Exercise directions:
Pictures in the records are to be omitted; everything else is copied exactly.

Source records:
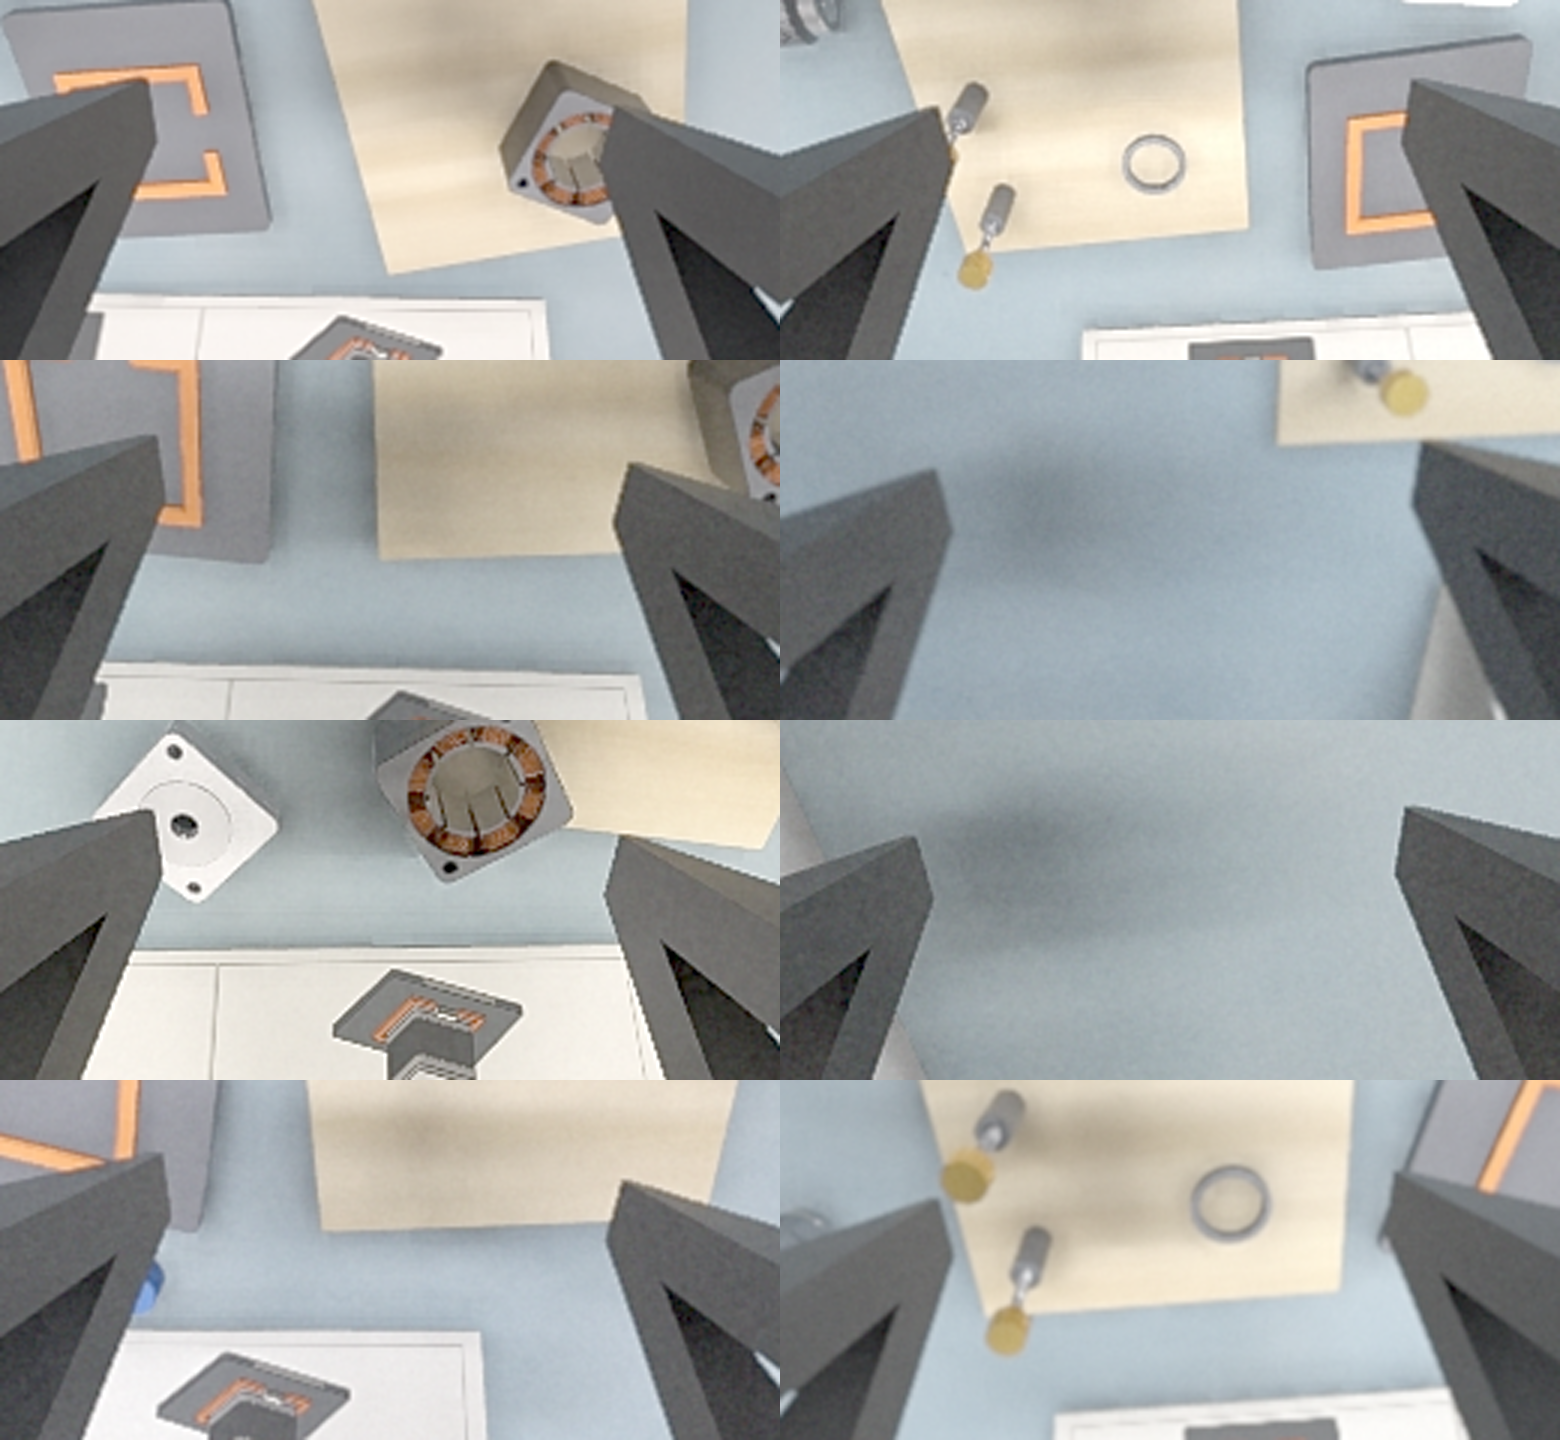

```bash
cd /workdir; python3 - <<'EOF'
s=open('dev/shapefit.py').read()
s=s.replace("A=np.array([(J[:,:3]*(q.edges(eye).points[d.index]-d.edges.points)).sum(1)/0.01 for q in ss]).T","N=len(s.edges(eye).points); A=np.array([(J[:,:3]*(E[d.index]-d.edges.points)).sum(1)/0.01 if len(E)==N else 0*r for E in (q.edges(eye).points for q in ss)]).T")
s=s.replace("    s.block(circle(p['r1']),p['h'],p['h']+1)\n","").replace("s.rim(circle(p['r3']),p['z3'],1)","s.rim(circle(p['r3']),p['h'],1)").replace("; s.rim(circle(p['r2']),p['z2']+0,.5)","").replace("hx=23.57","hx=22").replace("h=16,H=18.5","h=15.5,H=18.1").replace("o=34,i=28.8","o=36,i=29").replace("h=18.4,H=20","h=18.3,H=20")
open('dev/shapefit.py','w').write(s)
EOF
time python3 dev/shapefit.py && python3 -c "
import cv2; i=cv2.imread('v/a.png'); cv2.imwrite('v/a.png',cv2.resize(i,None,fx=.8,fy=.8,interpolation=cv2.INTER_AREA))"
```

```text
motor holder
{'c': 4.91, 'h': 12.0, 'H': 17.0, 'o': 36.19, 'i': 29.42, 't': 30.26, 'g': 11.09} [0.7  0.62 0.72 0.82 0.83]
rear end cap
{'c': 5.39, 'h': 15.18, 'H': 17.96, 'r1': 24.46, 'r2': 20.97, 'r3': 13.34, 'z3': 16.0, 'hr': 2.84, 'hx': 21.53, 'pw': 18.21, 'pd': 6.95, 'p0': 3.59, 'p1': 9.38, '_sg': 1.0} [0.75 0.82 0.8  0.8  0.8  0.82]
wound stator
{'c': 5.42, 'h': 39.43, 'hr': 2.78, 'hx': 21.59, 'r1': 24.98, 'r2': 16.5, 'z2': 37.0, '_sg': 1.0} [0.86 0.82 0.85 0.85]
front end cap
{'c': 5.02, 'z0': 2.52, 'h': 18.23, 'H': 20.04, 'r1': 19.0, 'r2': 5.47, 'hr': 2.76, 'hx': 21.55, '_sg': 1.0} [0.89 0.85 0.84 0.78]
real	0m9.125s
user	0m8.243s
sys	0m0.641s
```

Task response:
```bash
cd /workdir; python3 - <<'EOF'
s=open('dev/shapefit.py').read()
s=s.replace("A=np.array([(J[:,:3]*(q.edges(eye).points[d.index]-d.edges.points)).sum(1)/0.01 for q in ss]).T","N=len(s.edges(eye).points); A=np.array([(J[:,:3]*(E[d.index]-d.edges.points)).sum(1)/0.01 if len(E)==N else 0*r for E in (q.edges(eye).points for q in ss)]).T")
s=s.replace("    s.block(circle(p['r1']),p['h'],p['h']+1)\n","").replace("s.rim(circle(p['r3']),p['z3'],1)","s.rim(circle(p['r3']),p['h'],1)").replace("; s.rim(circle(p['r2']),p['z2']+0,.5)","").replace("hx=23.57","hx=22").replace("h=16,H=18.5","h=15.5,H=18.1").replace("o=34,i=28.8","o=36,i=29").replace("h=18.4,H=20","h=18.3,H=20")
open('dev/shapefit.py','w').write(s)
EOF
time python3 dev/shapefit.py && python3 -c "
import cv2; i=cv2.imread('v/a.png'); cv2.imwrite('v/a.png',cv2.resize(i,None,fx=.8,fy=.8,interpolation=cv2.INTER_AREA))"
```

```text
motor holder
{'c': 4.91, 'h': 12.0, 'H': 17.0, 'o': 36.19, 'i': 29.42, 't': 30.26, 'g': 11.09} [0.7  0.62 0.72 0.82 0.83]
rear end cap
{'c': 5.39, 'h': 15.18, 'H': 17.96, 'r1': 24.46, 'r2': 20.97, 'r3': 13.34, 'z3': 16.0, 'hr': 2.84, 'hx': 21.53, 'pw': 18.21, 'pd': 6.95, 'p0': 3.59, 'p1': 9.38, '_sg': 1.0} [0.75 0.82 0.8  0.8  0.8  0.82]
wound stator
{'c': 5.42, 'h': 39.43, 'hr': 2.78, 'hx': 21.59, 'r1': 24.98, 'r2': 16.5, 'z2': 37.0, '_sg': 1.0} [0.86 0.82 0.85 0.85]
front end cap
{'c': 5.02, 'z0': 2.52, 'h': 18.23, 'H': 20.04, 'r1': 19.0, 'r2': 5.47, 'hr': 2.76, 'hx': 21.55, '_sg': 1.0} [0.89 0.85 0.84 0.78]
real	0m9.125s
user	0m8.243s
sys	0m0.641s
```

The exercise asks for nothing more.